Nasce dal genio – lo dico in senso tecnico, non è una valutazione di merito: il genio è la capacità di scrivere una pagina nuova a partire dall’esperienza, dalla visione del mondo, da quel che i tuoi occhi intercettano e gli altri occhi no. Il genio vede quello che c’è, ma che gli altri occhi non vedono ancora. Da quel momento, poi, tutti. Nessuna formula prevede l’errore. Le formule sono esatte, replicano l’esistente e lo mettono a sistema. Nessuna formula sa inventare l’inciampo incantevole di un verso poetico: lo può studiare e replicare, certo. Ma non lo può pensare. L’ho detto mille volte, lo dico ancora: cambia il mondo quando qualcuno scarta di lato, immagina l’imprevedibile, suscita meraviglia e desiderio. Se fosse possibile avere la formula della meraviglia e del desiderio tutto sarebbe già scritto, il futuro finito. Sarebbe, il futuro, una immensa tristissima replica di quarte e quinte stagioni, una pallida copia di quel che qualcuno un giorno ha visto per primo. Ma fra la copia e l’originale cosa scegliereste, se conosceste l’originale? Il problema è questo, questo il discrimine: conoscere o no.

Viviamo in un presente perpetuo privo di memoria.

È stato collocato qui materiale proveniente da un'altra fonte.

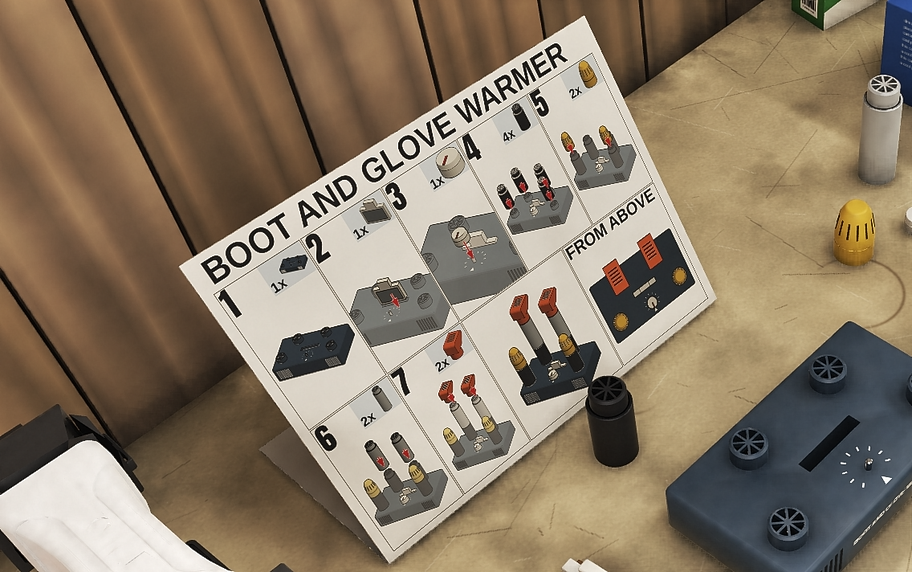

Quasi del tutto privo: sono mosche bianche quelli che leggono cosa ha scritto chi ci ha nei secoli preceduto, sono dinosauri quelli che dicono “l’aveva già detto, già fatto Cechov”. Cechov chi? Che noia. Cronaca di una morte annunciata sarebbe bocciato all’esame del tavolo, manca il colpo di scena. Dov’è il what a fuck, in Garcia Marquez? Prevedibile, già dal titolo. Cambiare il titolo, per cominciare. Avrebbe luogo un film in cui la protagonista è per tutto il tempo in coma, oggi? A chi potrebbe portare Almodovar la sceneggiatura di Parla con lei?

Certo, poi: come dice Nanni Moretti. Se sei Almodovar sei Almodovar. Fai quello che vuoi. Se sei Guadagnino, se sei Sorrentino. Ma prima di diventarlo. Prima di essere così autorevole, riconosciuto, celebre e dunque redditizio per l’industria. Prima, quando c’è da scommettere sullo sguardo di qualcuno che vede un orizzonte diverso da quello che l’algoritmo pre-vede. C’è ancora in questo Sistema la possibilità di dare spazio e voce a qualcuno di ancora sconosciuto che potrebbe essere il Bertolucci di domani? E’ una domanda. E’ una preoccupazione.

Non fa paura l’intelligenza artificiale. Fa paura l’inerzia naturale. La via più comoda e sicura che ci tiene qui, inchiodati sul divano a rivedere all’infinito repliche di storie già sentite, ma nuove – invece – per chi non sa la storia. Vedo che i grandi rapper venuti dalla strada si sono fatti produttori, la musica di strada conquista l’industria. La rivoluzione ha cambiato segno: nel secolo scorso voleva abbattere il sistema, oggi vuole farsi sistema. Magari è da qui che sorge il mondo nuovo. Dalla fantasia si chi si è fatto padrone nascendo schiavo. I sopravvissuti che diventano per contrappasso signori della scena. Hanno vinto. Sono sempre i soldi che comandano, certo. Ma interessante è sapere i soldi di chi, adesso. Chi batte il ritmo della musica, chi detta l’agenda. Alla fine, sono sempre le storie degli uomini che contano. Non è l’intelligenza artificiale, il tema: è chi la governa.